Об египетских поездках отца еще свежо было предание в моем детстве. Стены наших квартир увешивались каирскими этюдами. Эти мастерские «пошады», быстро намеченные ударами кисти по «первому впечатлению», с контрастами резко освещенных плоскостей и теней жгуче-синих, будили во мне мечту о далеком Востоке; жадно слушал я рассказы отца об экзотическом Леванте, и с той поры страны «Тысячи и одной ночи» стали для меня манящей далью…
Каирские этюды оказались ценнейшим подсобным материалом; вскоре были написаны другие картины из восточного быта: «Факир», «Айша», «Свадьба в Каире», «Похороны» и «Арабка с бубном» (вошли в лондонское собрание Джорджа Эллиота), «Пляска дервишей», «Египетский продавец мелочей» и т. д. Одна из картин (было несколько вариантов) — «Арабская школа» — писалась по заказу Третьякова, но почему-то ему не потрафила, и это навсегда рассорило с ним отца: в знаменитую галлерею, кроме «Алексеича за самоваром», так и не попало больше ни одного его холста (до самой революции).
Рассказы матери живо рисуют фигуру Константина Егоровича в эти его молодые годы: обаятельную внешность, беспечную праздничную веселость нрава, привычку к быстрым решениям, трудолюбие и жадность к утехам жизни. Он был статен, ловок, необыкновенно крепок здоровьем; откинутая назад пышно-кудрявая голова с рано облысевшим сжатым у висков лбом сообщала чисто-русскому лицу в темно-русой бороде вид открытый и независимый. Но по-детски застенчивая улыбка выдавала слабость характера, чрезмерную уступчивость, незащищенность от посторонних влияний. С годами, когда погустели усы и борода, он стал похож на Александра III, всех поразил этим сходством (в боярском кафтане, сшитом из старинной парчи) на костюмированном балу во дворце вел. кн. Владимира Александровича.

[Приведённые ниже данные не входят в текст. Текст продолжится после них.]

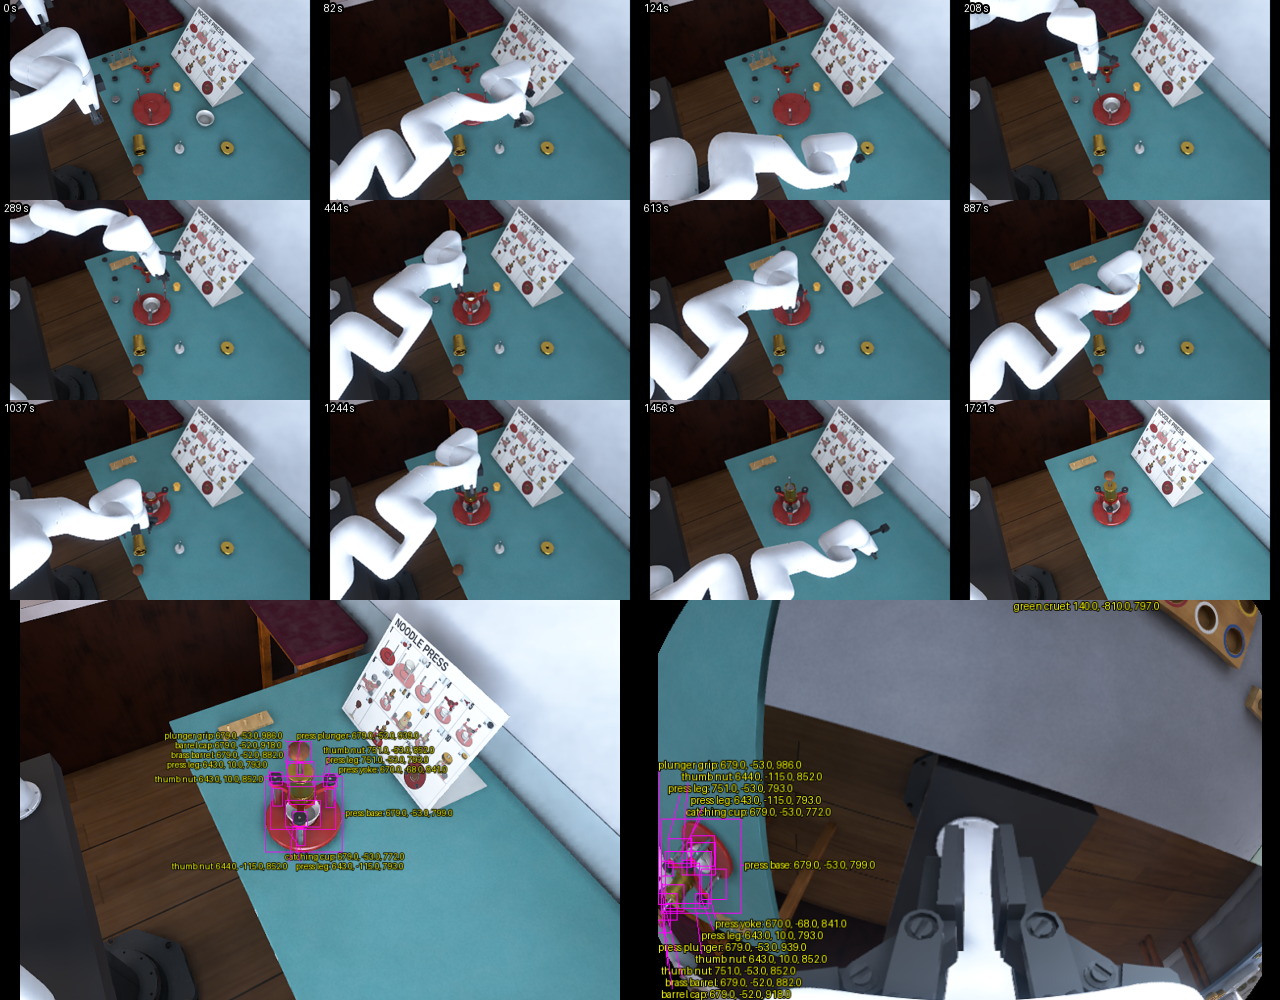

Зимой 1874 года мать приехала, с благословения своих родителей — Павла Степановича и Анны Павловны Летковых, из Москвы в Петербург для поступления в консерваторию, в класс Ирицкой: у нее был красивый голос, лирическое сопрано. Отец продолжал жить на Гагаринской набережной (в доме Муханова, нижние этажи занимали герцоги Лейхтенбергские с женами — Николай, Евгений, Сергей и Георгий Максимильяновичи). После нескольких лет вдовства он собирался на работу в Париж, вел светский образ жизни и ухаживал напропалую. Встреча их состоялась на балу в Морском корпусе.
Это был ее второй бал; на первом, «лицейском», с великими князьями, Петербург уже заметил ее и танцовала она до упаду. Ей шел всего шестнадцатый год, но казалась она старше уменьем держать себя в обществе и умственной зрелостью. Даже судя по тогдашним плохим фотографиям, напоминающим дагерротипы, она была очень красива. Отец влюбился с первого взгляда и не отходил от нее весь вечер. Представили ей Константина Егоровича Адам Адамович Ржевусский (желтый кирасир) и его первая жена (рожденная Ахматова), у которых, приехав из Москвы, юная Леткова нашла приют. На следующий день влюбленный «профессор живописи» поспешил к Ржевусским с визитом и тут же пригласил всех к себе — «помузицировать». Когда, шапронируемая Ржевусской, моя мать входила в мастерскую Константина Егоровича, где собралось несколько человек (была и Любовь Корнеевна), он пел под аккомпанимент Свирского, талантливого любителя-пианиста, романс Чайковского:
К ужину Константин Егорович повел юную Леткову под руку и, усаживая ее за стол рядом с собою, громко сказал — так что все слышали:
— Вот и отлично… Будьте у меня хозяйкой!
Так началась их помолвка… Не прошло и двух недель после вечера на Гагаринской набережной, в течение которых знаменитый «профессор» почти ежедневно посещал Ржевусских, как внезапно из-за неладов с ревнивой Ржевусской мать моя должна была вернуться обратно в Москву. Константин Егорович немедленно помчался следом и попал к Летковым в сочельник, на елку…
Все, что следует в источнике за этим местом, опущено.